📝 Travel Sketchbook: San Francisco
Documenting, journaling and illustrating your travels
‘A journey of a thousand miles begins with a single step’ — Lao Tzu
During the last week of January, my partner and I traveled to San Francisco on the way to our 2-year adventure to New Zealand. He has family living there so we did a one-week stop to visit them and to try to break the trip to the other side of the world into something more manageable for our bodies and minds. It was my first time in San Francisco and California. Not in the States, though - I have previously visited Chicago and New York but the West Coast is extremely different.
The first day we were in town we visited the MoMA (Museum of Modern Art) and I bought a lovely yellow sketchbook with some sort of carvings of an abstract San Francisco. My intention was to start a travel sketchbook: a visual and written memory of this trip to California and observations of this place and moment in life.
Last Summer I worked on a ‘seasonal sketchbook’ very much inspired by Hockney’s Spring in Normandy, observing seasonal patterns and motifs (link below). I like working on repeating specific themes and seasons and I have previously journaled about trips but have always kept the words and the drawing apart from each other.

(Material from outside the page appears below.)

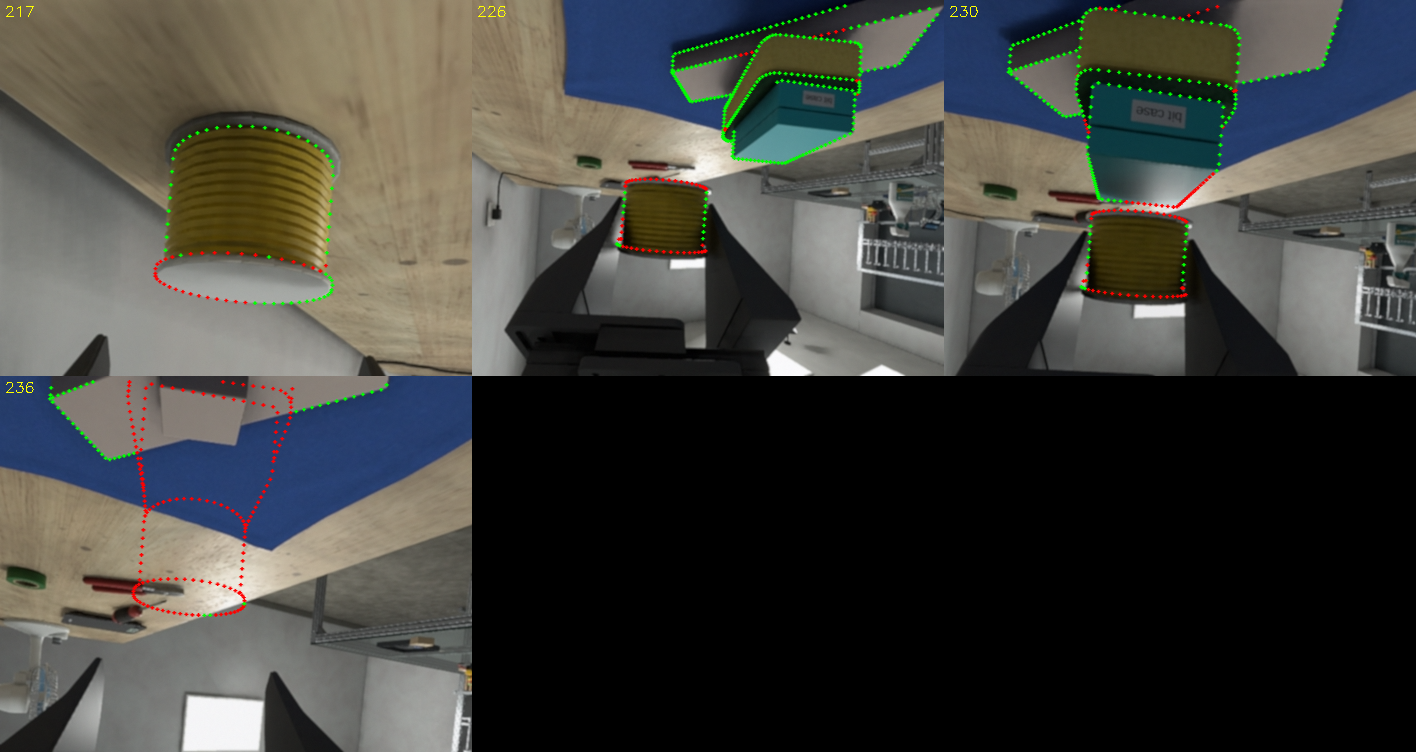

This time, I am using San Francisco to explore a mix of both - words and images, making the sketchbook more like a travel journal. These are some tips and observations I have found along the way when starting this travel sketchbook:
Do it your way.
There is never a good or bad way to draw! There are no instructions or single paths to follow. There are some really beautiful travel sketchbooks out there and they are all different (I particularly like Paula Bonet’s ‘Los Diarios de la Anguila’). Find the themes you find interesting or exciting (people, food, places, views, architecture, colours…) and use the media you’d like to explore or feel comfortable using. Take in situ notes or sketches or rather journal after the trip, reflecting back and reviewing your journey. Include photographs and collages.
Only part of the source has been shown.